Today Jordan calls NAFTA a ''godsend'' to Mexico's drug traffickers, ''the best thing that happened to product distribution since Nike signed up Michael Jordan.''
American response to the rise in drug-trafficking over the border may have been slow, but it is now picking up. US Customs Service operations are being beefed up and modernized along the Southwest border. Under Operation Hard Line, cars and trucks crossing all along the border face more frequent and thorough inspections. The slightest whimper from a drug-sniffing dog is enough to cause whole trailers to be unloaded, X-rayed, and opened.
The Border Patrol is increasingly a part of the antidrug battle, in part because its total number of agents has doubled since 1993. Seizures of marijuana by the Nogales station alone more than doubled to 61,000 pounds from 1994 to 1995, while cocaine seizures exploded from 60 pounds in 1994 to 2,372 pounds in 1995.
The drug battle, along with stepped-up efforts against illegal immigration, is also causing the Border Patrol to become more involved in local law enforcement. In addition, the National Guard is now used in border states for a variety of activities ranging from road-building along the border to traffic direction at border bridges.
Major highways out of the immediate border region have secondary checkpoints. It is increasingly common for them to include the kind of ID checks that many Americans might consider offensive.
While many Americans who live near the border accept these conditions as a necessary part of the war against drugs, others warn against the dangers of the ''militarization'' of the border.

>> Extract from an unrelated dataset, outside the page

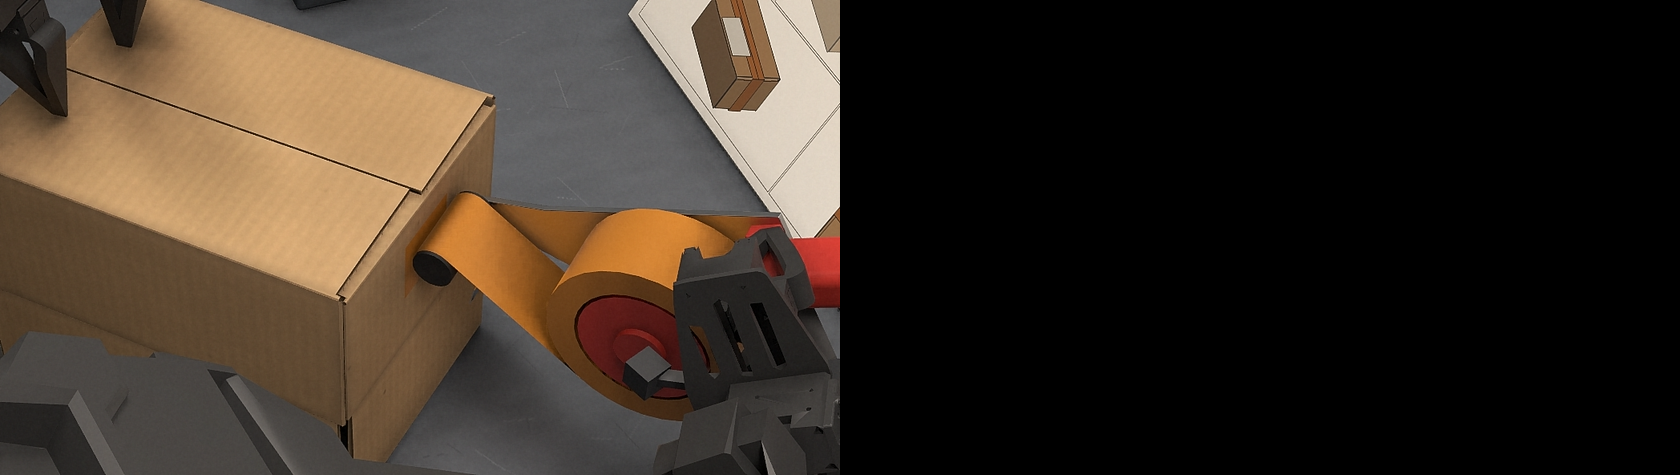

''What we have on the border is a slippery slope toward more use of military-style practices and equipment by agencies like the Border Patrol, along with an inching of the military toward involvement in immigration and drug-trafficking interdiction,'' says Timothy Dunn, a University of Texas at Austin researcher specializing in what he calls the ''military buildup on the border since 1988.
'Militarization' or not?
''Such warnings generally meet with a stiff rebuttal from American officials. Facing questions about the border's militarization during a visit to Mexico last year, Defense Secretary William Perry stated flatly that no such militarization was occurring nor would it be tolerated while he headed up the Pentagon.
The issue flared again in January when the Immigration and Naturalization Service announced a beefing-up of border surveillance to include additional military personnel. Also last month, the California legislature approved using the National Guard on the border.
And in Washington, several members of Congress are already calling for military deployment on the border to join both the drug and illegal immigration battles.
Jordan says he would support a military role in the drug war if other measures don't meet with more success. ''I'm sure the American public would support the protection of our borders from the narcotics enemy, just as they supported moving against the threat posed by Saddam Hussein,'' he says.
Last year, Jordan lost a brother in an El Paso carjacking by Mexican nationals that investigators say may have been a vengeful hit by Mexican drug lords.
''If [stronger measures are] what it takes to stop the scourge of narcotics from entering the country, especially with the lives we're losing on a daily basis, then so be it,'' Jordan says.